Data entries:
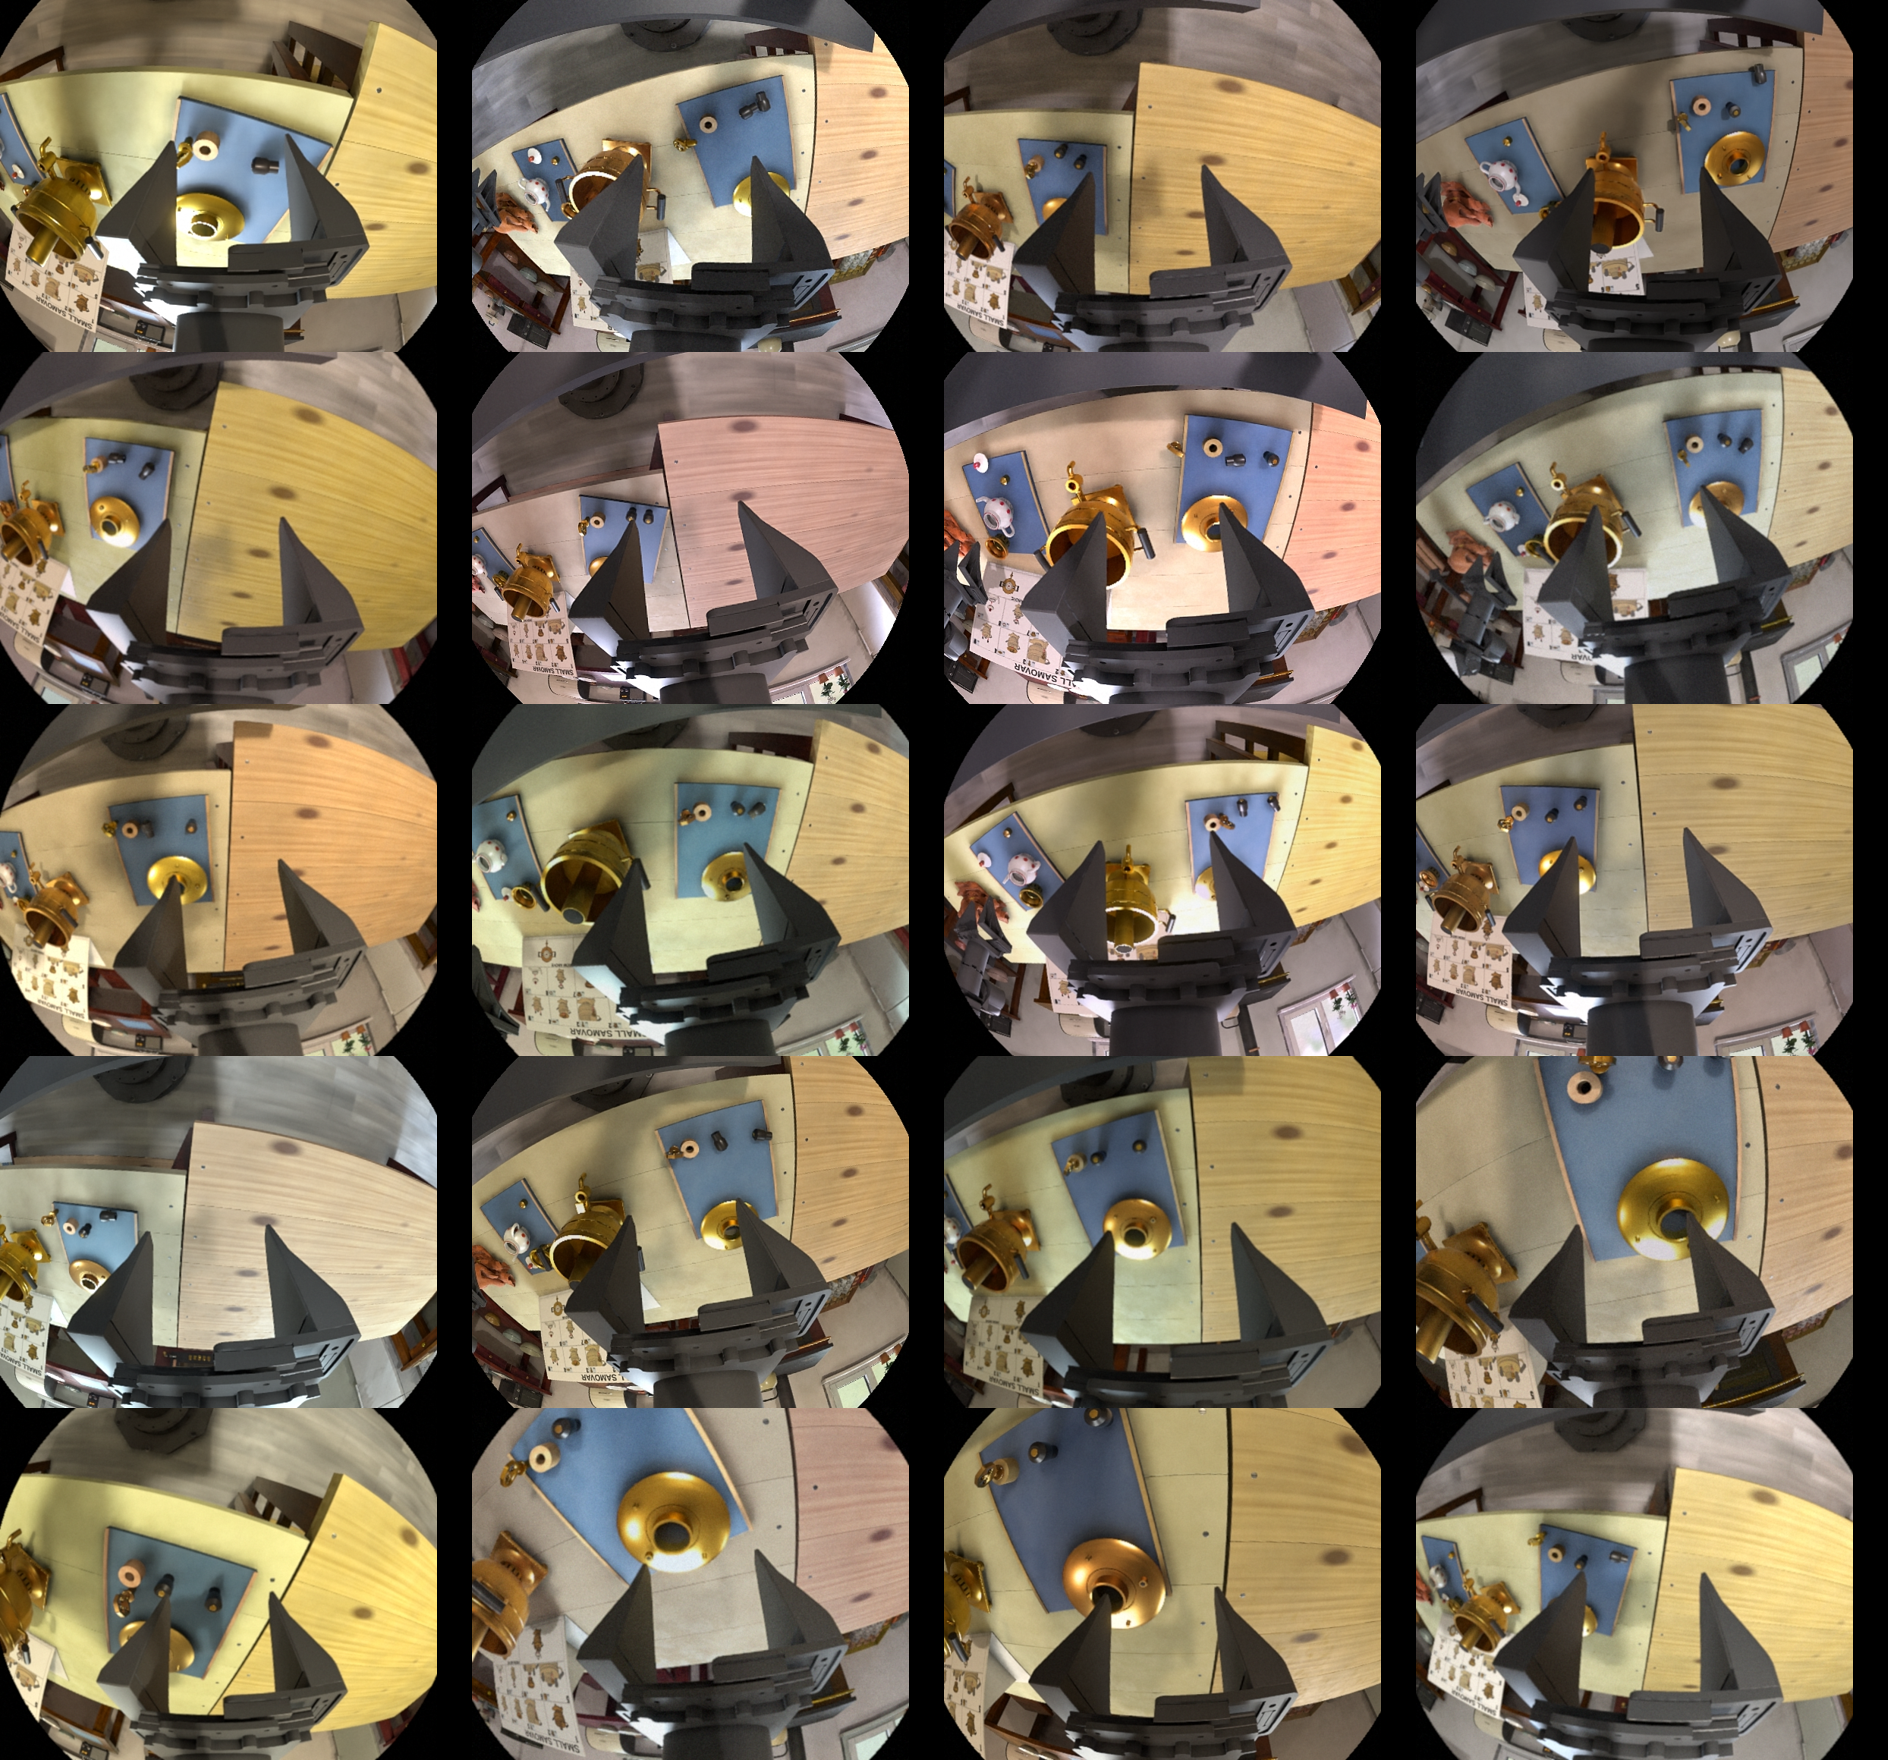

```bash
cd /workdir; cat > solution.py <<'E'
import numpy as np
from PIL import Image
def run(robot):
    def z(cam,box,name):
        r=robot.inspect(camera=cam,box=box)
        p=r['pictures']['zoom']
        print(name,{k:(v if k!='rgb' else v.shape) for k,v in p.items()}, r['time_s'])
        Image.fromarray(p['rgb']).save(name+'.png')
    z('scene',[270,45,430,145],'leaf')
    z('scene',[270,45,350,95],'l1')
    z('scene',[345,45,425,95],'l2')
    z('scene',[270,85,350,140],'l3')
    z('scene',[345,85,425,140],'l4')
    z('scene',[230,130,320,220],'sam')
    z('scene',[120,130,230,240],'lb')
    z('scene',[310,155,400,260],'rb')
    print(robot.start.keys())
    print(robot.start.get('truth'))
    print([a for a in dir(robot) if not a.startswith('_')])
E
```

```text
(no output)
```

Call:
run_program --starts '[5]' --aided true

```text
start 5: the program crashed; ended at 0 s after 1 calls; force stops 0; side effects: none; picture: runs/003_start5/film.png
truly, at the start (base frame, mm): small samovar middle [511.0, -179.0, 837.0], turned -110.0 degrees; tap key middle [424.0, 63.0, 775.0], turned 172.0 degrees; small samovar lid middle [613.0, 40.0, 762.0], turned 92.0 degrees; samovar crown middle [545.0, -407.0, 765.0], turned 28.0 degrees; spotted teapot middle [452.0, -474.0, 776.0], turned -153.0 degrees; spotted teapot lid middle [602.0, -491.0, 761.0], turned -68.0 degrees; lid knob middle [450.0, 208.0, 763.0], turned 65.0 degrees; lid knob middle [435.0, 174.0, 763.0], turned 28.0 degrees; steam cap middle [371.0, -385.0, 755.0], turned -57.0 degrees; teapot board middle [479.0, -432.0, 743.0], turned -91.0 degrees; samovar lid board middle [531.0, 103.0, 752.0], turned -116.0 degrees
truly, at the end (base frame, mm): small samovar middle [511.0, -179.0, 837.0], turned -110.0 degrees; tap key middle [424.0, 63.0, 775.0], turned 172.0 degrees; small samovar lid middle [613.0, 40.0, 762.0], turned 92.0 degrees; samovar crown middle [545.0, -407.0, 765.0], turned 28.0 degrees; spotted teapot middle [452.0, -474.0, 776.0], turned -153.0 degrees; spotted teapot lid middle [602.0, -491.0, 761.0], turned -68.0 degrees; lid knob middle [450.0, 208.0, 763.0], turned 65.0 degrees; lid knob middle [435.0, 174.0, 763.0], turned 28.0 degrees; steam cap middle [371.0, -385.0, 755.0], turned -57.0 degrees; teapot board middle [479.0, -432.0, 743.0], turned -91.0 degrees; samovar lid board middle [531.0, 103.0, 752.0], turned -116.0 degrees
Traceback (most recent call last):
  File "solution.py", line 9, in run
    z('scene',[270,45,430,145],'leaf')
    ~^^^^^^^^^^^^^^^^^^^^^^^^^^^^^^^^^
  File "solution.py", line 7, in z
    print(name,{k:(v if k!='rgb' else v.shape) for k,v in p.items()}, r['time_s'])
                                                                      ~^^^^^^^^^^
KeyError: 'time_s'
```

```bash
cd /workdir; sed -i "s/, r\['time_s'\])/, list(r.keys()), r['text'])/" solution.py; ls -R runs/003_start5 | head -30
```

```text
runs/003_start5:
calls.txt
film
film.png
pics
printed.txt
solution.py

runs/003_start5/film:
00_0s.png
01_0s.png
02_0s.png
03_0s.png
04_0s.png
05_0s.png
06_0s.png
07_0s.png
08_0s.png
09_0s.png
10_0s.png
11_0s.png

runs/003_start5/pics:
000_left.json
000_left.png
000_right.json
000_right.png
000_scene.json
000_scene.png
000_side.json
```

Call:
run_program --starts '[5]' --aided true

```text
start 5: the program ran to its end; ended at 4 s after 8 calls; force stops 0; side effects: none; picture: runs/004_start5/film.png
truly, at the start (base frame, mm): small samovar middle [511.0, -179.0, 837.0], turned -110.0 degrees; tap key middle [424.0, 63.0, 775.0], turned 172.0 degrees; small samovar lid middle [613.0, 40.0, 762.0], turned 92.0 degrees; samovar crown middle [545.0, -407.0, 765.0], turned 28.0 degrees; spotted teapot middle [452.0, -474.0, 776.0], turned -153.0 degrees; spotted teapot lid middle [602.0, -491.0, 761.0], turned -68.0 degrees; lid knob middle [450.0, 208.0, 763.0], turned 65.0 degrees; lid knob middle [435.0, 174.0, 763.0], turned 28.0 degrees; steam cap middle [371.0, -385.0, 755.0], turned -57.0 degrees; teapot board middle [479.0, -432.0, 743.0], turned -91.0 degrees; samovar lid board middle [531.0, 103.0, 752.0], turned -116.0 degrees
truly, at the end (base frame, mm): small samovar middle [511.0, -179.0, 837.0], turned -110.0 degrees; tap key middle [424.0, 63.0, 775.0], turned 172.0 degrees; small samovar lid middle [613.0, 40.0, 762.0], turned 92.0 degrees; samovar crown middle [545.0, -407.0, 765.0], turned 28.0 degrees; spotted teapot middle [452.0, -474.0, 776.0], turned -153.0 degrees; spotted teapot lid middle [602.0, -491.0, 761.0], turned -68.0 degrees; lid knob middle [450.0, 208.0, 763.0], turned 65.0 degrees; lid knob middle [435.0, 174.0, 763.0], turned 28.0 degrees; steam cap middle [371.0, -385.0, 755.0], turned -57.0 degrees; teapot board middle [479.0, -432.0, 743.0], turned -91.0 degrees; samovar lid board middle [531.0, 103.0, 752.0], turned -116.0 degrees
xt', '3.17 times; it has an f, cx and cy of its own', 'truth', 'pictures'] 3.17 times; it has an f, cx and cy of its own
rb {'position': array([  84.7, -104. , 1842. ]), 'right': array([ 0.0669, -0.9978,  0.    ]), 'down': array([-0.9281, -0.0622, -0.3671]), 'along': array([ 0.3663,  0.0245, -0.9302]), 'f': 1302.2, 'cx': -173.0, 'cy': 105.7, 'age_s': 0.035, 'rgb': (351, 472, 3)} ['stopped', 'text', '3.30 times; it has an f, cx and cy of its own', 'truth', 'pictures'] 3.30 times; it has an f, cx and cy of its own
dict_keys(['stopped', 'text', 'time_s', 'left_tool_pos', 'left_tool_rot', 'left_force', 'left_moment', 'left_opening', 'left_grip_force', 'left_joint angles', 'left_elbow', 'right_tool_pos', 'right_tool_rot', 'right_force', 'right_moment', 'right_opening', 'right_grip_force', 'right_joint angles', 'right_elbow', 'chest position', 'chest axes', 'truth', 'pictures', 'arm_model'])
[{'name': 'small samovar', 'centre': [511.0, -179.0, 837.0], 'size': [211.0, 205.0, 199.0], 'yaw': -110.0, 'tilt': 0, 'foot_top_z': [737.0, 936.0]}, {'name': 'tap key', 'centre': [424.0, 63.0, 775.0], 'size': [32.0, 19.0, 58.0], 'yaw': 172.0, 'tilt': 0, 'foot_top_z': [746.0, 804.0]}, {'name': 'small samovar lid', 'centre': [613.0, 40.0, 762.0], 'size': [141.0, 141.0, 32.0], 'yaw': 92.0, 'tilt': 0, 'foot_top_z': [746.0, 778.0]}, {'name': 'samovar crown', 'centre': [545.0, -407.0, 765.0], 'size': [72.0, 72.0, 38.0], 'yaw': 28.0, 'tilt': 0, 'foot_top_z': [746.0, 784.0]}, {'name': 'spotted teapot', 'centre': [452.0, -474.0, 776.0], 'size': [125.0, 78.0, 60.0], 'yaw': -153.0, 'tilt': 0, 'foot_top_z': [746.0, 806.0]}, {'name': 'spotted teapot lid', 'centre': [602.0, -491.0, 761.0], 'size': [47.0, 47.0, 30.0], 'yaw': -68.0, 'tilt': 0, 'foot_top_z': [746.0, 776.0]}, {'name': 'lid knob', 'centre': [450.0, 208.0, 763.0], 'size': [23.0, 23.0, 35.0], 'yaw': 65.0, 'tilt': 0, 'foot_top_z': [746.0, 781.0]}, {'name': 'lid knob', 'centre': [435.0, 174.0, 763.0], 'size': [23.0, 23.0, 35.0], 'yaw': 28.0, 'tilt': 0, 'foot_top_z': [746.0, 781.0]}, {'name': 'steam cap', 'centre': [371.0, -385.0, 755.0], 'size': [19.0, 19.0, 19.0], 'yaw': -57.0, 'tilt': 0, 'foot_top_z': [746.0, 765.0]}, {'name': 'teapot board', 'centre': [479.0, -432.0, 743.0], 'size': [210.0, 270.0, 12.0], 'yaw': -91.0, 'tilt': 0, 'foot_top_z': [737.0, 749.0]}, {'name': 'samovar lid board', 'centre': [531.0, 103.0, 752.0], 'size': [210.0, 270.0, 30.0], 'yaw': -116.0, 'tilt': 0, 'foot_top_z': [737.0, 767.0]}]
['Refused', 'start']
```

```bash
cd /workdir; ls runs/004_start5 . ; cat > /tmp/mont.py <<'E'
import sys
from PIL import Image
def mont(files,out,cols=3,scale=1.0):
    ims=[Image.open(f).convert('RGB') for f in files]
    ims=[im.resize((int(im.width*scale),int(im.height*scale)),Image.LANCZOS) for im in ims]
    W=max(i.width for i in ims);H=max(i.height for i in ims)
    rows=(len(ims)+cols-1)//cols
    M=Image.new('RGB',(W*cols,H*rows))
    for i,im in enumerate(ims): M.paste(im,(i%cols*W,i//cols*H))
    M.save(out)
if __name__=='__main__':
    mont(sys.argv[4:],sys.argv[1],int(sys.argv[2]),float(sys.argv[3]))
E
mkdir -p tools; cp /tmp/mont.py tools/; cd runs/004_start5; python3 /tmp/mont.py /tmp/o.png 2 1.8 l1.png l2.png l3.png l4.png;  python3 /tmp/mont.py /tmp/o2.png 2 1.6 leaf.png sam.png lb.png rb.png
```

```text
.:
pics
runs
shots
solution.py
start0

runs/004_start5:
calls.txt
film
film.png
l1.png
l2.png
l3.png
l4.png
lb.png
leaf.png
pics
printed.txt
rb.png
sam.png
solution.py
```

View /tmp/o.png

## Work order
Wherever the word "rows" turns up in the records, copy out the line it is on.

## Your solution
    rows=(len(ims)+cols-1)//cols
    M=Image.new('RGB',(W*cols,H*rows))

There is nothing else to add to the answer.